SANDCASTLES AND RAINBOWS II

Gen-A Language Version: The Search for Thron

by Christopher D Myers

Pub Date: Jan. 31st, 2025
ISBN: 9798306691909

Cosmic missions turn into a series of typical coming-of-age dramas in Myers’ novel, written in language intended to emulate that of today’s teens.

Outside of time and space is the Ethereal Universe, described by Myers as “a 24/7 kaleidoscope explosion, like your favorite EDM festival but on galactic steroids.” There, the Mental Beings Falin and Xin are trying to free brethren stuck in the Physical Universe, but a burst of energy separates them. As Falin floats through existence, he locks onto a planet called Naratu, which is either Earth under a different name or a planet exactly like it. He attaches himself to a newborn baby named Daniel and watches quietly as the child grows up. In school, Daniel shows prodigious powers that allow him to draw entire star systems by hand, “head down, pencil flying like a galaxy-brain Picasso,” but his incredible brainpower alienates him from other kids. Daniel struggles to fit in as he moves through different grades, and he eventually musters the courage to ask out his big crush, Alice, but this does not go well. Readers jump through time to see Daniel in the 10th, 11th, and 12th grades as he gains confidence and friends. His celestial powers remain mostly dormant, except for a few guiding messages from Falin and some out-of-this-world coding prowess. After high school, Daniel and his pals face personal crises while trying to make a living in the big city, while a larger existential crisis brews around them: the Mental Being Thron has slowly built an empire on Naratu. Why did Thron stay on the planet? “Bruh, because Thron’s out here straight-up body-hopping through the local wildlife,” explains the narrator. Naturally, Xin thinks that “Bro has lost the plot,” but can she and Falin accomplish their new mission?

Myers’ central conceit of ethereal beings trapped in the bodies of today’s social media–obsessed youth is a fun idea that calls to mind 1980s B-movies, such as Bill & Ted’s Excellent Adventure or My Stepmother Is an Alien.
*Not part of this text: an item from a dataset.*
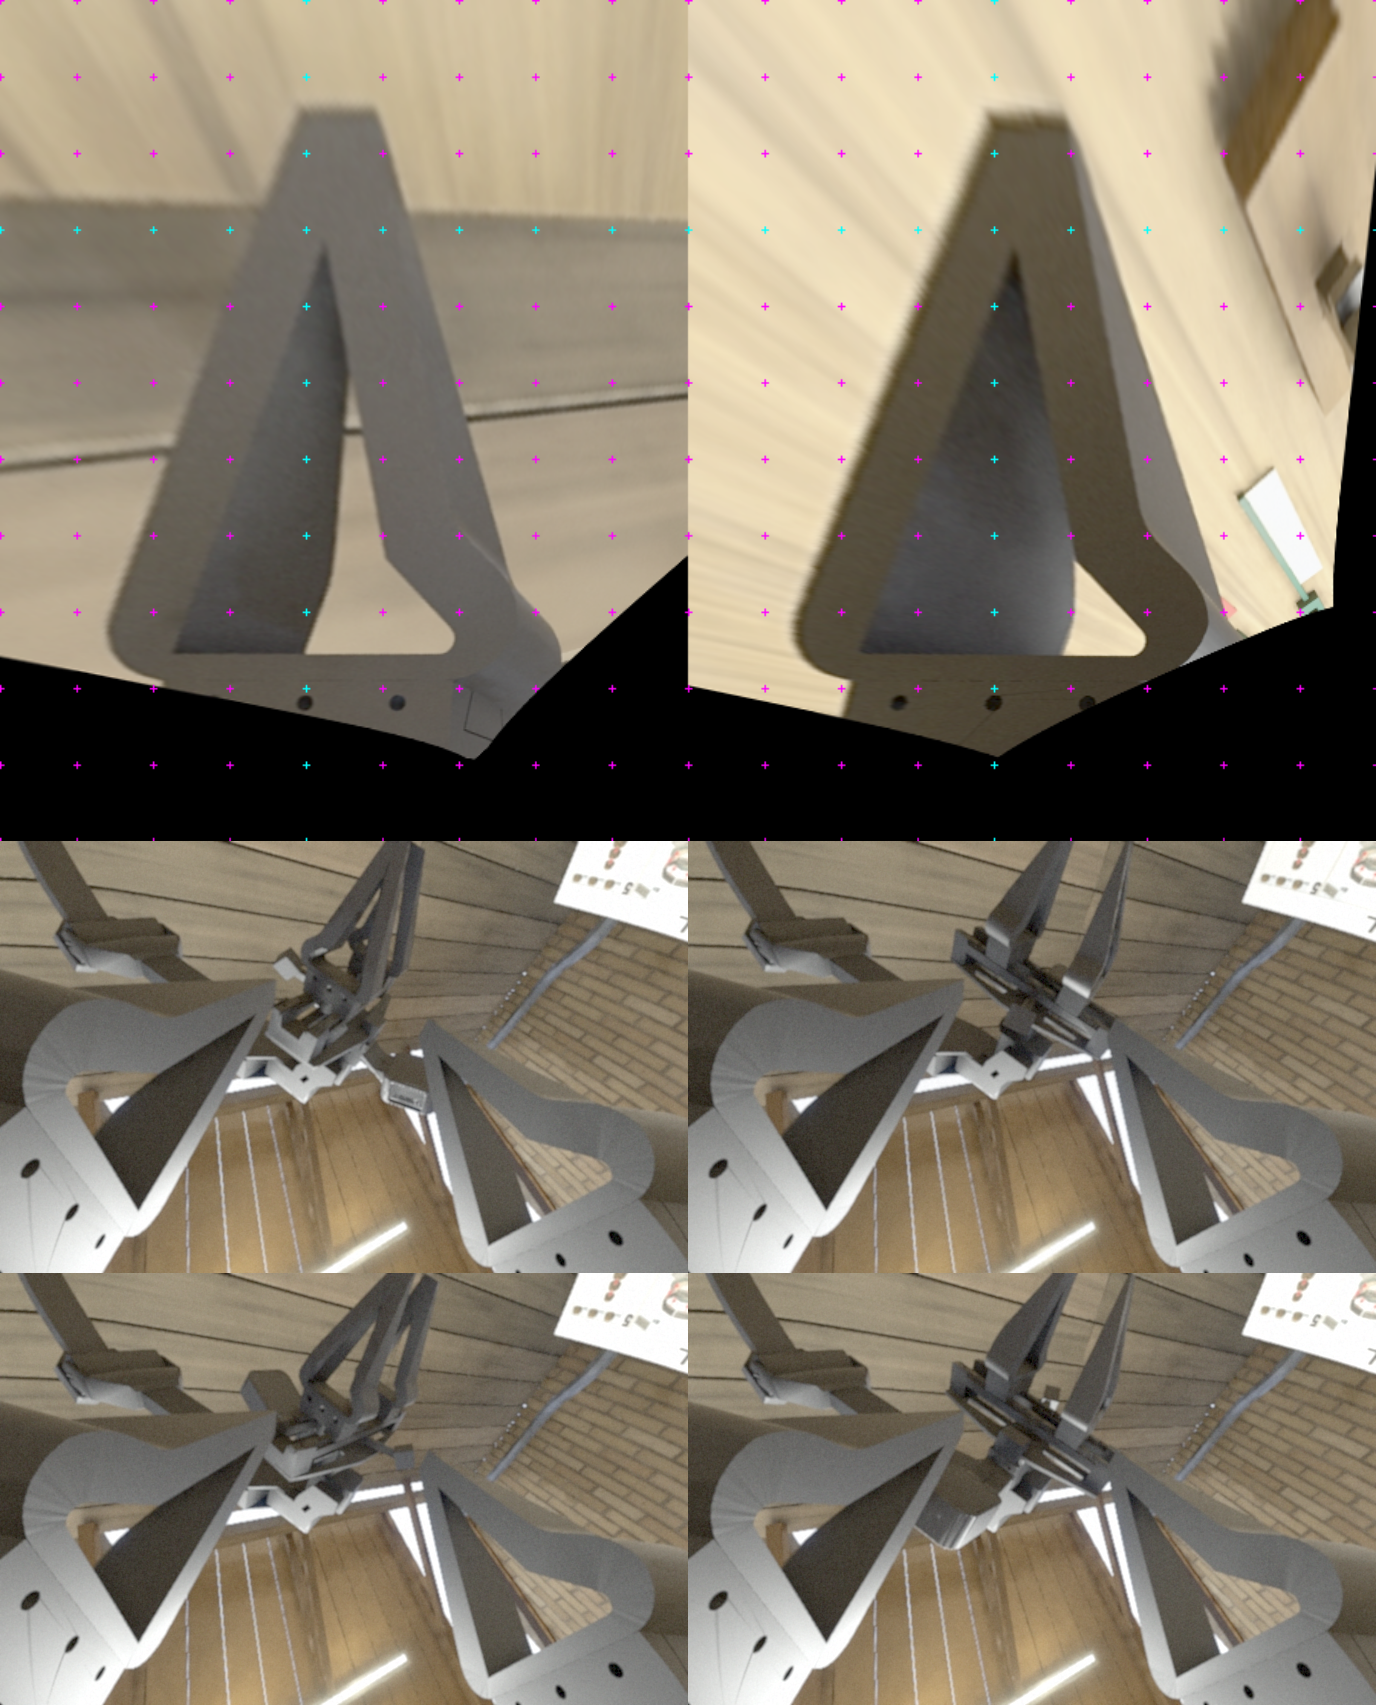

However, the unwieldiness of the plot quickly saps it of any enjoyment, as the cosmic beingsstep aside to make way for a parade of indistinguishable teens to bicker and fret about their crushes. There’s no clear throughline to Daniel’s story; he experiences typical adolescent feelings for several years, and then a random intergalactic showdown comes crashing into Earth—if it isEarth. What makes the novel confounding, however, is the author’s decision to write it entirely in “Gen-Z language,” stuffing seemingly every sentence with bothersome buzzwords and phrases such as vibes, grind, or “main character energy.” Characters are confused “like a buffering Wi-Fi signal,” shocked like “a plot twist in a Netflix series,” or focused “like [they are] tuned into a podcast.” Myers’ intention with all this never feels clear: If he’s satirizing the young generation, why do so for the entire book? It’s difficult to imagine that it will make young readers connect with it better, and older readers will probably disconnect early.

A teen drama distractingly styled after social media–speak that’s bookended by incomprehensible cosmic complications.